Não há números precisos sobre quantos “superidosos” existem na população geral, mas a Rogalski acredita que eles sejam “relativamente raros”, observando que “muito menos de 10%” das pessoas que ela atende preenchem os critérios.
Mas, quando você conhece um “superidoso”, é fácil reconhecê-lo, diz Strange: “São pessoas realmente muito enérgicas, você consegue ver. Indivíduos idosos, mas motivados e com muita disposição”.
Os especialistas não sabem como alguém se torna um “superidoso”, embora tenham notado algumas diferenças nos comportamentos de saúde e estilo de vida entre os dois grupos no estudo espanhol.
Mais especificamente, os “superidosos” tinham uma saúde mental e física ligeiramente melhor, incluindo em termos de pressão arterial e de metabolismo da glicose, e tiveram um desempenho superior num teste de mobilidade. Os “superidosos” não relataram fazer mais exercícios em sua idade atual, porém eram mais ativos durante a meia-idade.
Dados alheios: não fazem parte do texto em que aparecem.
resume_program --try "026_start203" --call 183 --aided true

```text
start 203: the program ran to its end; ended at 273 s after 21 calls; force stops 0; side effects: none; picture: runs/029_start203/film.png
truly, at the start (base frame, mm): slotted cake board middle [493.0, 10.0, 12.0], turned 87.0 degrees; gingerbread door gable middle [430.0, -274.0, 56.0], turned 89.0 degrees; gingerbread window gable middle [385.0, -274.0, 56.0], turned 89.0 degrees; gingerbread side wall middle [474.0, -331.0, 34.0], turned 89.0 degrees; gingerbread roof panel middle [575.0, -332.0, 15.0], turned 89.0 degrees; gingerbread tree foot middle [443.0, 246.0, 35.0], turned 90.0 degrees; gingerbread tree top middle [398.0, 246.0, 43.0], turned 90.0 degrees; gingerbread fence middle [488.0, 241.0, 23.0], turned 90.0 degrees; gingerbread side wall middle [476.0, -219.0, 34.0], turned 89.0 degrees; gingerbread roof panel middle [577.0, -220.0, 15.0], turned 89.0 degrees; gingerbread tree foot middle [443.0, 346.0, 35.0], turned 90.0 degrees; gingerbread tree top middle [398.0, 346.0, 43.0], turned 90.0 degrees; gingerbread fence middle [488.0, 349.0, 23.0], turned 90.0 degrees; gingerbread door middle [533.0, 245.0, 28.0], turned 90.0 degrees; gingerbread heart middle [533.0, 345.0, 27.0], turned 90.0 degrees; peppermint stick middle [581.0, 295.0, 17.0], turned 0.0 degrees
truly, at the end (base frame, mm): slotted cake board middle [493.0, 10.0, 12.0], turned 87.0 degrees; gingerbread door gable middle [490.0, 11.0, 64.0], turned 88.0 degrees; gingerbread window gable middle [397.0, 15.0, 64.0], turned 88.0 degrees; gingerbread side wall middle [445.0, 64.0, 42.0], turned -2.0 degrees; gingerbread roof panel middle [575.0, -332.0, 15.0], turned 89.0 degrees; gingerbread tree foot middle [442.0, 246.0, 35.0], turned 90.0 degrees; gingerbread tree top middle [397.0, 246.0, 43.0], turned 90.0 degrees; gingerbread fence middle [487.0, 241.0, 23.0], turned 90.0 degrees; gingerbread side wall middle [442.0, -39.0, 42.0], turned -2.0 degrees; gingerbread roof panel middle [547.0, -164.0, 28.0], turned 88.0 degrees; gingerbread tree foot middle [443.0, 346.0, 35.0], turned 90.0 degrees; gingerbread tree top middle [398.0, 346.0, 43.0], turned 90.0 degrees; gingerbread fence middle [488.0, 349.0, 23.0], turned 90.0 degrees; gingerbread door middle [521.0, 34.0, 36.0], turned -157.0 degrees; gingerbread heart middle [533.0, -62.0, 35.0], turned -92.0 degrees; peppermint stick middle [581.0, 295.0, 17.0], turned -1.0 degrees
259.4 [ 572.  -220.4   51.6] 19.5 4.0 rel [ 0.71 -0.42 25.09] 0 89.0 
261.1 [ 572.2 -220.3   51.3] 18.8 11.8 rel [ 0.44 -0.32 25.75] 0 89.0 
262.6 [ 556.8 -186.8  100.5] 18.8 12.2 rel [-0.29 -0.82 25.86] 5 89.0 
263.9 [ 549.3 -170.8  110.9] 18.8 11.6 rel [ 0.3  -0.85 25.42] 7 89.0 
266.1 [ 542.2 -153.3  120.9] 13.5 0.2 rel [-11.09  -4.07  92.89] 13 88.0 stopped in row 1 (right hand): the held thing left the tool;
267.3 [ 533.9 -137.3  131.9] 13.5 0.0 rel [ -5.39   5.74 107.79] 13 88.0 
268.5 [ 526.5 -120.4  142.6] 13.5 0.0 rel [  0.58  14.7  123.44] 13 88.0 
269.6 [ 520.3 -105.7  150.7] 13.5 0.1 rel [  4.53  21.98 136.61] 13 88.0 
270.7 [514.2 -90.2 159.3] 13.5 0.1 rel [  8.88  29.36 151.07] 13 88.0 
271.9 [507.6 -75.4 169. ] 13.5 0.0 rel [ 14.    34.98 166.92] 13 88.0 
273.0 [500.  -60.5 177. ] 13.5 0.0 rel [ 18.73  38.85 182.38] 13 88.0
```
Mas, de modo geral, Strange afirma que havia muitas semelhanças entre os “superidosos” e os idosos comuns. “Há muitas coisas que não são particularmente impressionantes sobre eles. Vemos algumas ausências surpreendentes, coisas que você esperaria que fossem associadas aos “superidosos”, mas que na verdade não estavam lá”, cita.
Por exemplo, não houve diferenças entre os grupos em termos de dieta, quantidade de sono que dormiam, histórico profissional ou uso de álcool e tabaco.
Os comportamentos de alguns dos “superidosos” de Chicago também foram uma surpresa. Alguns se exercitavam regularmente, mas outros nunca haviam se exercitado; alguns seguiam uma dieta mediterrânea, outros se alimentavam de jantares assistindo à TV; e alguns deles ainda fumavam cigarros. No entanto, algo consistente entre os “superidosos” era o fato de que eles tendiam a ter relacionamentos sociais sólidos, diz Rogalski.
“Em um mundo ideal, descobriríamos que todos os super-idosos comiam seis tomates todos os dias e que esse era o segredo”, brinca Tessa Harrison, cientista assistente de projetos da Universidade da Califórnia, em Berkeley, nos EUA, que colaborou com Rogalski no primeiro estudo sobre “superidosos” de Chicago.
Em vez disso, continuou Harrison, os “superidosos” provavelmente têm “algum tipo de predisposição à sorte ou algum mecanismo de resistência no cérebro em nível molecular que ainda não compreendemos”, possivelmente relacionado a seus genes.
Embora não exista uma receita para se tornar um “superidoso”, os cientistas sabem que, em geral, comer de forma saudável, manter-se fisicamente ativo, dormir o suficiente e manter conexões sociais são hábitos importantes para o envelhecimento saudável do cérebro.